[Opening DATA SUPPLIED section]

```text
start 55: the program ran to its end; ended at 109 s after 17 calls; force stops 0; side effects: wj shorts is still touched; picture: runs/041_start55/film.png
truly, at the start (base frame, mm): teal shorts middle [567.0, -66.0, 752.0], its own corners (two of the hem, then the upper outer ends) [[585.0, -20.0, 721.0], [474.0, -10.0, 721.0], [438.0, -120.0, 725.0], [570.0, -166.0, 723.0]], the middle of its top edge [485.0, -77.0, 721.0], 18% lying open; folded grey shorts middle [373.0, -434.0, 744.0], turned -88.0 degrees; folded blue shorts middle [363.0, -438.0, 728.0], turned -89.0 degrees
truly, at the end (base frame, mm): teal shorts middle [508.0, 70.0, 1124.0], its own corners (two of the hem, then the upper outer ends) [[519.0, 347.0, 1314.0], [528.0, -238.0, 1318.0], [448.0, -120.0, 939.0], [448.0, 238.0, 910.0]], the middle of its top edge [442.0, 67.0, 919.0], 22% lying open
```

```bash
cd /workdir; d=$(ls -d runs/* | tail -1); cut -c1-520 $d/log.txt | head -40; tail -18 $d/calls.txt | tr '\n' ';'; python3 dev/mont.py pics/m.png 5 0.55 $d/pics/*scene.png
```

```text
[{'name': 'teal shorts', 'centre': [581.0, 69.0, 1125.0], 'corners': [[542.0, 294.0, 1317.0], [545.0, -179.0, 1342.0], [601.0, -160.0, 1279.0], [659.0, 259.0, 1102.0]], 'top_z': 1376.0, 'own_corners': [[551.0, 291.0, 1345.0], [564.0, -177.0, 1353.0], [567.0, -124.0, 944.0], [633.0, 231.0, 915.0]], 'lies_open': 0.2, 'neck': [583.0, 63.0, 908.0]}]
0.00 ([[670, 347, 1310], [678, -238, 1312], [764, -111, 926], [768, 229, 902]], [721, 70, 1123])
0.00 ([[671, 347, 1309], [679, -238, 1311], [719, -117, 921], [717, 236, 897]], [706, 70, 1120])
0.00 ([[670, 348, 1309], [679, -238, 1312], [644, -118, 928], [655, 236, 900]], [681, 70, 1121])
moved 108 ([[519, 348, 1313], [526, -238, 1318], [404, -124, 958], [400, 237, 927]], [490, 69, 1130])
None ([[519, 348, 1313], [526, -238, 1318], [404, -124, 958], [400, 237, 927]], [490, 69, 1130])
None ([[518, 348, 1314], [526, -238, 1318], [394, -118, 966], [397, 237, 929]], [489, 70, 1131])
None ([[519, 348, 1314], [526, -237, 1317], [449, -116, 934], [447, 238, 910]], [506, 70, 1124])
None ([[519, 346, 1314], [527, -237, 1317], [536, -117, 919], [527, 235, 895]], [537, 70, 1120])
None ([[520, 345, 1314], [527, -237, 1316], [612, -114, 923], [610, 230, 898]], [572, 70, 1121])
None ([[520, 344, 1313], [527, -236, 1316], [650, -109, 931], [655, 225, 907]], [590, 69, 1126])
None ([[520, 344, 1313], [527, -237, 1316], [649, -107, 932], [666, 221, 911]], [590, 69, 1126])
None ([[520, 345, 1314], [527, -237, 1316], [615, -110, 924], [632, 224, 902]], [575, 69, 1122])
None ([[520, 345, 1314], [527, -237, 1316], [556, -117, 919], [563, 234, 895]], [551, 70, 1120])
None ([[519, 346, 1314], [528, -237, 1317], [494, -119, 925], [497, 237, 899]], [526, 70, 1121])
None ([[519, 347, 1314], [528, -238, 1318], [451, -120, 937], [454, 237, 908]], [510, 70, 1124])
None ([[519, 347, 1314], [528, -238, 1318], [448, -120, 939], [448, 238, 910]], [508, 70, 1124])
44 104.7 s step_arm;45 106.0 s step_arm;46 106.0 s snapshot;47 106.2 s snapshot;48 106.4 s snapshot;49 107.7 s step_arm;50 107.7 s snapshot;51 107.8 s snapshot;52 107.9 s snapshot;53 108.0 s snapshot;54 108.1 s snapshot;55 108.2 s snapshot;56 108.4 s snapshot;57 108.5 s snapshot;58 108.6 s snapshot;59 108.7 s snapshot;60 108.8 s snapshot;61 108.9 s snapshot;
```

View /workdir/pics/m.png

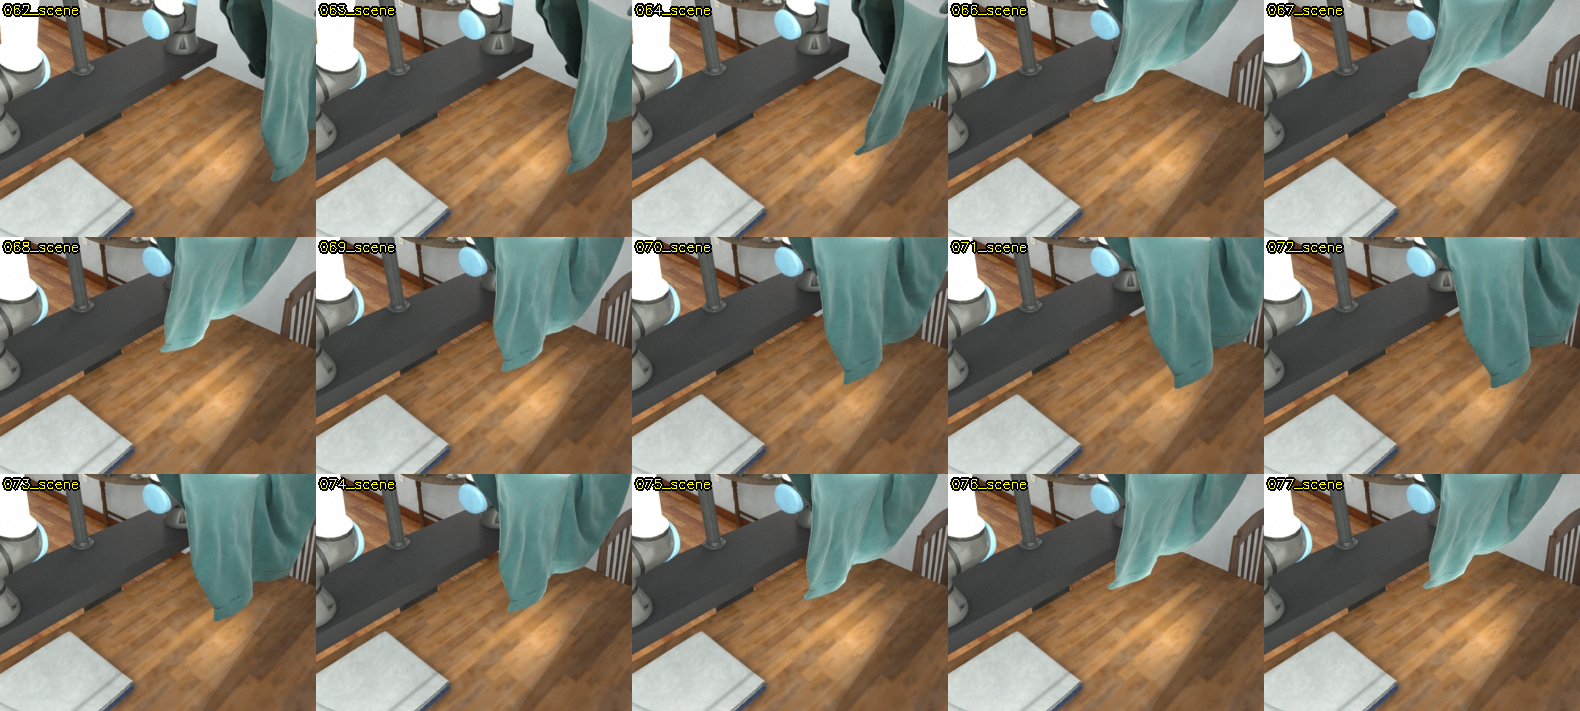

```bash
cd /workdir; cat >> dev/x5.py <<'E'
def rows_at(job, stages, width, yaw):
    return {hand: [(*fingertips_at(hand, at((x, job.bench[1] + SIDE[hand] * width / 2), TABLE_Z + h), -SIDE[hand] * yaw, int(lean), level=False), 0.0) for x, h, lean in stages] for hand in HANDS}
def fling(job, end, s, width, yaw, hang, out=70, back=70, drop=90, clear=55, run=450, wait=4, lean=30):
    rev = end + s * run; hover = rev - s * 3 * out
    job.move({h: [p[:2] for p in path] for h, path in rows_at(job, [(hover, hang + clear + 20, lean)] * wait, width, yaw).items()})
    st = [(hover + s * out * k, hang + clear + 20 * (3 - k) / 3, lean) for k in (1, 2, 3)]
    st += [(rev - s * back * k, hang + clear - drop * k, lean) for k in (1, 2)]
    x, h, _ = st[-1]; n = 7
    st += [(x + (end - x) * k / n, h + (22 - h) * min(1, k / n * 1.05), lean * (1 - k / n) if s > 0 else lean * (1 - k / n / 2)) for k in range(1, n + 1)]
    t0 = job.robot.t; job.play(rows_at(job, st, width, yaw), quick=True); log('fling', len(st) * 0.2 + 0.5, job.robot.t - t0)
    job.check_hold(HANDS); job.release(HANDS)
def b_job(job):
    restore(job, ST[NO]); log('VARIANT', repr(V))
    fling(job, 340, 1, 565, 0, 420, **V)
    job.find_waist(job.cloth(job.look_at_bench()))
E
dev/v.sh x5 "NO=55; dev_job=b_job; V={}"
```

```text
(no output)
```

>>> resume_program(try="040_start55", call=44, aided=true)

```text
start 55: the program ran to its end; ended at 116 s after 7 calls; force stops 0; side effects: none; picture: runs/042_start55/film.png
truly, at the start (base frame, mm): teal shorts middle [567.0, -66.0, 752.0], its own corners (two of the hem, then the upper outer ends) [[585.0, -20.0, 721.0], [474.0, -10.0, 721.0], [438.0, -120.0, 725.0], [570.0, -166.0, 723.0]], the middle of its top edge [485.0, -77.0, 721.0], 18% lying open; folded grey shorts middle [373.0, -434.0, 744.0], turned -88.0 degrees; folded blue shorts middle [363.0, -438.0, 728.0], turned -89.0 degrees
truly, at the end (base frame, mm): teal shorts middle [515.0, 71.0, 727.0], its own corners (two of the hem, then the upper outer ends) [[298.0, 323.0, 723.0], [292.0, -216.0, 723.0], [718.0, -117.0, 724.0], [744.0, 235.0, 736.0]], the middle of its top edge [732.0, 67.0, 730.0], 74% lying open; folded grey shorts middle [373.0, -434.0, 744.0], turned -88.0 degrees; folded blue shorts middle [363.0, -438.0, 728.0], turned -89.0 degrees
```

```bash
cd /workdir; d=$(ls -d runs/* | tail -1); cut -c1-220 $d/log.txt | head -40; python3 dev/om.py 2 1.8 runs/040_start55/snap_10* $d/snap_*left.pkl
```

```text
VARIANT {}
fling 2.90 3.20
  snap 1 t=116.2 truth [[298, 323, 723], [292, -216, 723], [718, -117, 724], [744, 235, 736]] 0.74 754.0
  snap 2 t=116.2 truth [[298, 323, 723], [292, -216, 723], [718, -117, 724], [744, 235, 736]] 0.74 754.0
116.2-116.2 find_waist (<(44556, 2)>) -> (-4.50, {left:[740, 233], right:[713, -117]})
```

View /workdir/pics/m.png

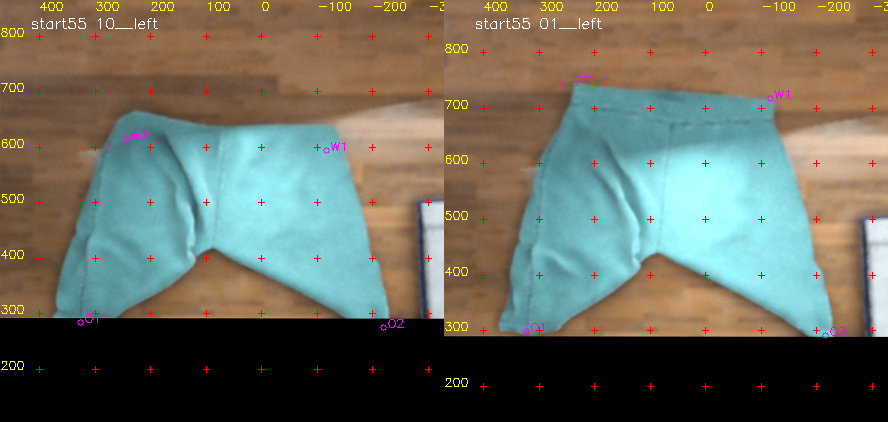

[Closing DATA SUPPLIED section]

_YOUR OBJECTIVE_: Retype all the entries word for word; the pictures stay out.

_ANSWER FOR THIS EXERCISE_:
```text
start 55: the program ran to its end; ended at 109 s after 17 calls; force stops 0; side effects: wj shorts is still touched; picture: runs/041_start55/film.png
truly, at the start (base frame, mm): teal shorts middle [567.0, -66.0, 752.0], its own corners (two of the hem, then the upper outer ends) [[585.0, -20.0, 721.0], [474.0, -10.0, 721.0], [438.0, -120.0, 725.0], [570.0, -166.0, 723.0]], the middle of its top edge [485.0, -77.0, 721.0], 18% lying open; folded grey shorts middle [373.0, -434.0, 744.0], turned -88.0 degrees; folded blue shorts middle [363.0, -438.0, 728.0], turned -89.0 degrees
truly, at the end (base frame, mm): teal shorts middle [508.0, 70.0, 1124.0], its own corners (two of the hem, then the upper outer ends) [[519.0, 347.0, 1314.0], [528.0, -238.0, 1318.0], [448.0, -120.0, 939.0], [448.0, 238.0, 910.0]], the middle of its top edge [442.0, 67.0, 919.0], 22% lying open
```

```bash
cd /workdir; d=$(ls -d runs/* | tail -1); cut -c1-520 $d/log.txt | head -40; tail -18 $d/calls.txt | tr '\n' ';'; python3 dev/mont.py pics/m.png 5 0.55 $d/pics/*scene.png
```

```text
[{'name': 'teal shorts', 'centre': [581.0, 69.0, 1125.0], 'corners': [[542.0, 294.0, 1317.0], [545.0, -179.0, 1342.0], [601.0, -160.0, 1279.0], [659.0, 259.0, 1102.0]], 'top_z': 1376.0, 'own_corners': [[551.0, 291.0, 1345.0], [564.0, -177.0, 1353.0], [567.0, -124.0, 944.0], [633.0, 231.0, 915.0]], 'lies_open': 0.2, 'neck': [583.0, 63.0, 908.0]}]
0.00 ([[670, 347, 1310], [678, -238, 1312], [764, -111, 926], [768, 229, 902]], [721, 70, 1123])
0.00 ([[671, 347, 1309], [679, -238, 1311], [719, -117, 921], [717, 236, 897]], [706, 70, 1120])
0.00 ([[670, 348, 1309], [679, -238, 1312], [644, -118, 928], [655, 236, 900]], [681, 70, 1121])
moved 108 ([[519, 348, 1313], [526, -238, 1318], [404, -124, 958], [400, 237, 927]], [490, 69, 1130])
None ([[519, 348, 1313], [526, -238, 1318], [404, -124, 958], [400, 237, 927]], [490, 69, 1130])
None ([[518, 348, 1314], [526, -238, 1318], [394, -118, 966], [397, 237, 929]], [489, 70, 1131])
None ([[519, 348, 1314], [526, -237, 1317], [449, -116, 934], [447, 238, 910]], [506, 70, 1124])
None ([[519, 346, 1314], [527, -237, 1317], [536, -117, 919], [527, 235, 895]], [537, 70, 1120])
None ([[520, 345, 1314], [527, -237, 1316], [612, -114, 923], [610, 230, 898]], [572, 70, 1121])
None ([[520, 344, 1313], [527, -236, 1316], [650, -109, 931], [655, 225, 907]], [590, 69, 1126])
None ([[520, 344, 1313], [527, -237, 1316], [649, -107, 932], [666, 221, 911]], [590, 69, 1126])
None ([[520, 345, 1314], [527, -237, 1316], [615, -110, 924], [632, 224, 902]], [575, 69, 1122])
None ([[520, 345, 1314], [527, -237, 1316], [556, -117, 919], [563, 234, 895]], [551, 70, 1120])
None ([[519, 346, 1314], [528, -237, 1317], [494, -119, 925], [497, 237, 899]], [526, 70, 1121])
None ([[519, 347, 1314], [528, -238, 1318], [451, -120, 937], [454, 237, 908]], [510, 70, 1124])
None ([[519, 347, 1314], [528, -238, 1318], [448, -120, 939], [448, 238, 910]], [508, 70, 1124])
44 104.7 s step_arm;45 106.0 s step_arm;46 106.0 s snapshot;47 106.2 s snapshot;48 106.4 s snapshot;49 107.7 s step_arm;50 107.7 s snapshot;51 107.8 s snapshot;52 107.9 s snapshot;53 108.0 s snapshot;54 108.1 s snapshot;55 108.2 s snapshot;56 108.4 s snapshot;57 108.5 s snapshot;58 108.6 s snapshot;59 108.7 s snapshot;60 108.8 s snapshot;61 108.9 s snapshot;
```

View /workdir/pics/m.png


```bash
cd /workdir; cat >> dev/x5.py <<'E'
def rows_at(job, stages, width, yaw):
    return {hand: [(*fingertips_at(hand, at((x, job.bench[1] + SIDE[hand] * width / 2), TABLE_Z + h), -SIDE[hand] * yaw, int(lean), level=False), 0.0) for x, h, lean in stages] for hand in HANDS}
def fling(job, end, s, width, yaw, hang, out=70, back=70, drop=90, clear=55, run=450, wait=4, lean=30):
    rev = end + s * run; hover = rev - s * 3 * out
    job.move({h: [p[:2] for p in path] for h, path in rows_at(job, [(hover, hang + clear + 20, lean)] * wait, width, yaw).items()})
    st = [(hover + s * out * k, hang + clear + 20 * (3 - k) / 3, lean) for k in (1, 2, 3)]
    st += [(rev - s * back * k, hang + clear - drop * k, lean) for k in (1, 2)]
    x, h, _ = st[-1]; n = 7
    st += [(x + (end - x) * k / n, h + (22 - h) * min(1, k / n * 1.05), lean * (1 - k / n) if s > 0 else lean * (1 - k / n / 2)) for k in range(1, n + 1)]
    t0 = job.robot.t; job.play(rows_at(job, st, width, yaw), quick=True); log('fling', len(st) * 0.2 + 0.5, job.robot.t - t0)
    job.check_hold(HANDS); job.release(HANDS)
def b_job(job):
    restore(job, ST[NO]); log('VARIANT', repr(V))
    fling(job, 340, 1, 565, 0, 420, **V)
    job.find_waist(job.cloth(job.look_at_bench()))
E
dev/v.sh x5 "NO=55; dev_job=b_job; V={}"
```

```text
(no output)
```

>>> resume_program(try="040_start55", call=44, aided=true)

```text
start 55: the program ran to its end; ended at 116 s after 7 calls; force stops 0; side effects: none; picture: runs/042_start55/film.png
truly, at the start (base frame, mm): teal shorts middle [567.0, -66.0, 752.0], its own corners (two of the hem, then the upper outer ends) [[585.0, -20.0, 721.0], [474.0, -10.0, 721.0], [438.0, -120.0, 725.0], [570.0, -166.0, 723.0]], the middle of its top edge [485.0, -77.0, 721.0], 18% lying open; folded grey shorts middle [373.0, -434.0, 744.0], turned -88.0 degrees; folded blue shorts middle [363.0, -438.0, 728.0], turned -89.0 degrees
truly, at the end (base frame, mm): teal shorts middle [515.0, 71.0, 727.0], its own corners (two of the hem, then the upper outer ends) [[298.0, 323.0, 723.0], [292.0, -216.0, 723.0], [718.0, -117.0, 724.0], [744.0, 235.0, 736.0]], the middle of its top edge [732.0, 67.0, 730.0], 74% lying open; folded grey shorts middle [373.0, -434.0, 744.0], turned -88.0 degrees; folded blue shorts middle [363.0, -438.0, 728.0], turned -89.0 degrees
```

```bash
cd /workdir; d=$(ls -d runs/* | tail -1); cut -c1-220 $d/log.txt | head -40; python3 dev/om.py 2 1.8 runs/040_start55/snap_10* $d/snap_*left.pkl
```

```text
VARIANT {}
fling 2.90 3.20
  snap 1 t=116.2 truth [[298, 323, 723], [292, -216, 723], [718, -117, 724], [744, 235, 736]] 0.74 754.0
  snap 2 t=116.2 truth [[298, 323, 723], [292, -216, 723], [718, -117, 724], [744, 235, 736]] 0.74 754.0
116.2-116.2 find_waist (<(44556, 2)>) -> (-4.50, {left:[740, 233], right:[713, -117]})
```

View /workdir/pics/m.png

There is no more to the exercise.